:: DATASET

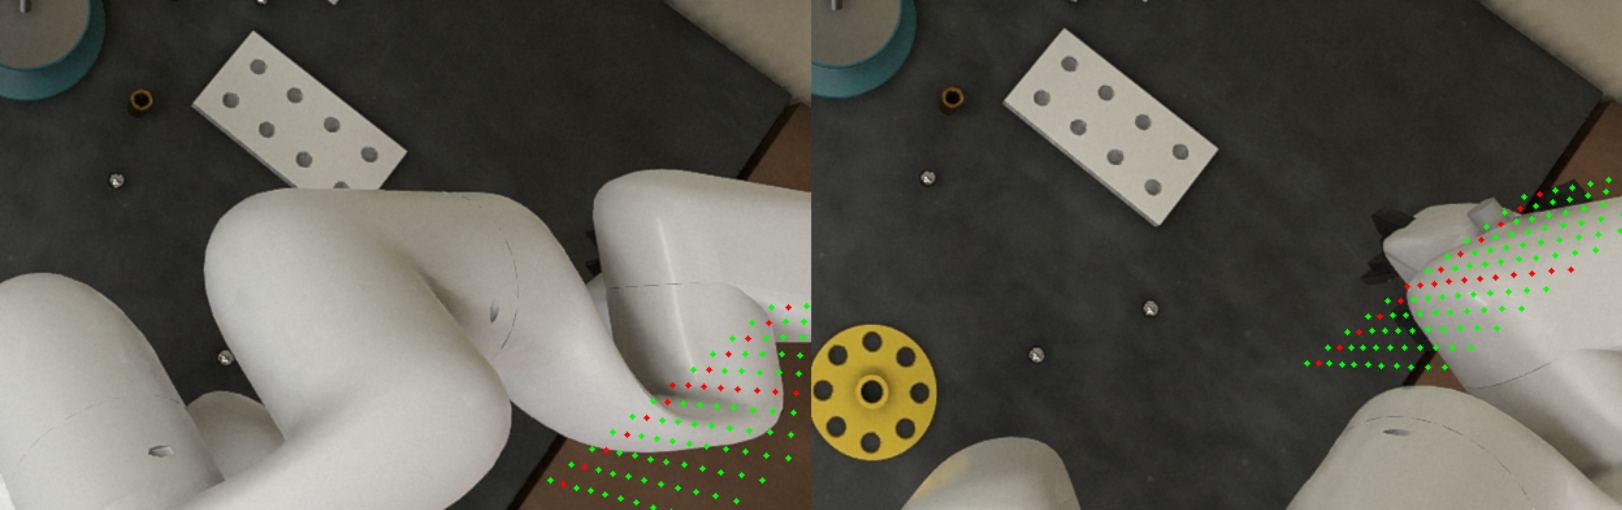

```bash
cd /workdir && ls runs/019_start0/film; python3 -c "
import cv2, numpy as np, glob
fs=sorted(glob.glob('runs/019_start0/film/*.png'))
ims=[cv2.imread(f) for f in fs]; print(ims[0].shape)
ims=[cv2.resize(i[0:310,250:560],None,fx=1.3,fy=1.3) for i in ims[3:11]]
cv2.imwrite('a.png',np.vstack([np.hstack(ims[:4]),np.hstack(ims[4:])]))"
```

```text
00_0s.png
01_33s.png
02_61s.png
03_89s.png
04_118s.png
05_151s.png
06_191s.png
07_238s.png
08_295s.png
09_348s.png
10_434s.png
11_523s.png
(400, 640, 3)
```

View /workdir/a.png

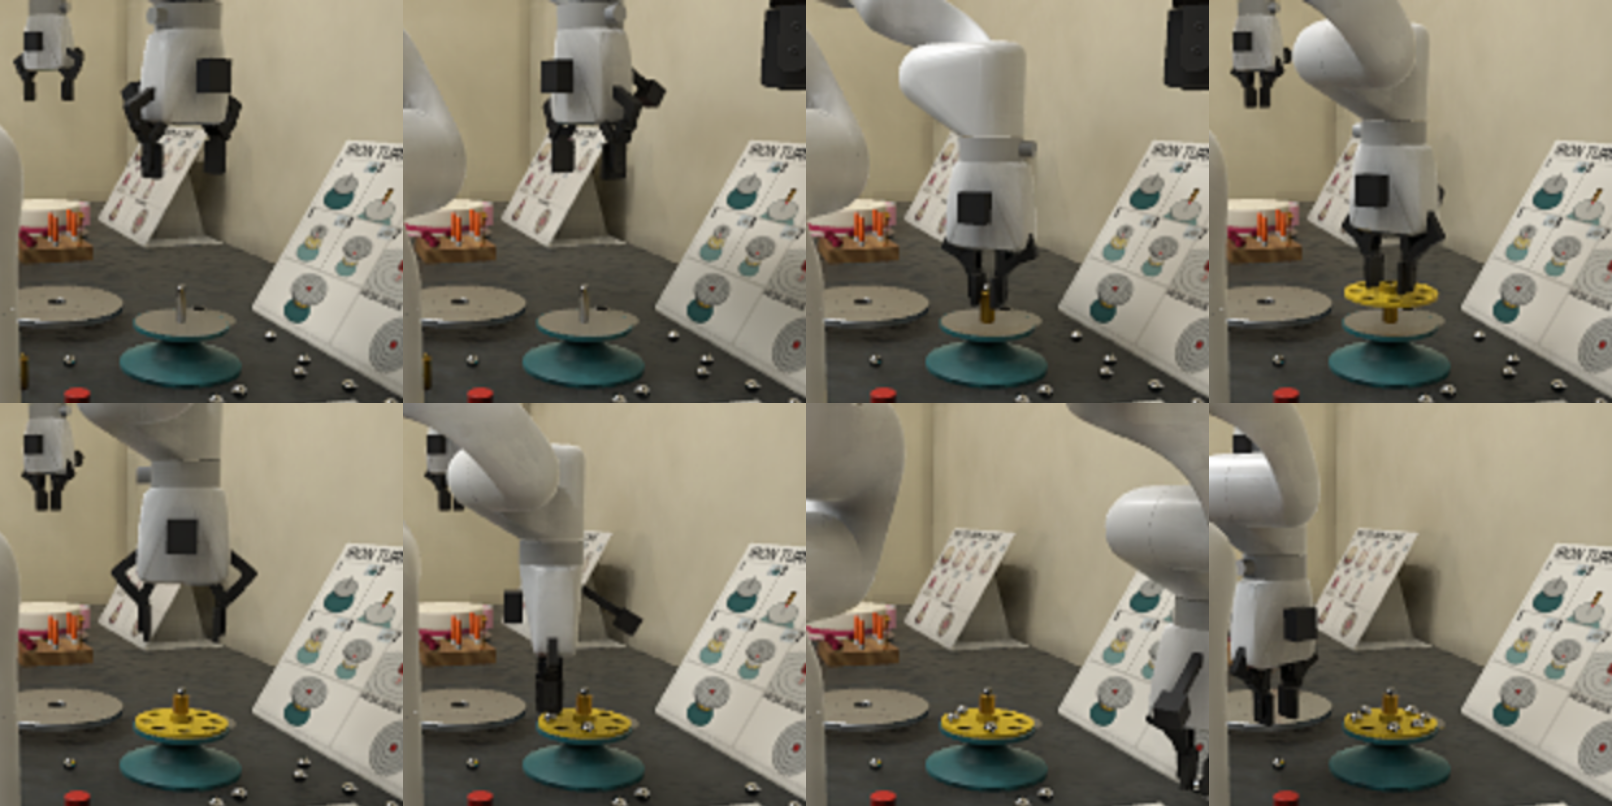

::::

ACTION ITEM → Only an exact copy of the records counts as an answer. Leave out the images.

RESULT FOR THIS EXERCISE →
```bash
cd /workdir && ls runs/019_start0/film; python3 -c "
import cv2, numpy as np, glob
fs=sorted(glob.glob('runs/019_start0/film/*.png'))
ims=[cv2.imread(f) for f in fs]; print(ims[0].shape)
ims=[cv2.resize(i[0:310,250:560],None,fx=1.3,fy=1.3) for i in ims[3:11]]
cv2.imwrite('a.png',np.vstack([np.hstack(ims[:4]),np.hstack(ims[4:])]))"
```

```text
00_0s.png
01_33s.png
02_61s.png
03_89s.png
04_118s.png
05_151s.png
06_191s.png
07_238s.png
08_295s.png
09_348s.png
10_434s.png
11_523s.png
(400, 640, 3)
```

View /workdir/a.png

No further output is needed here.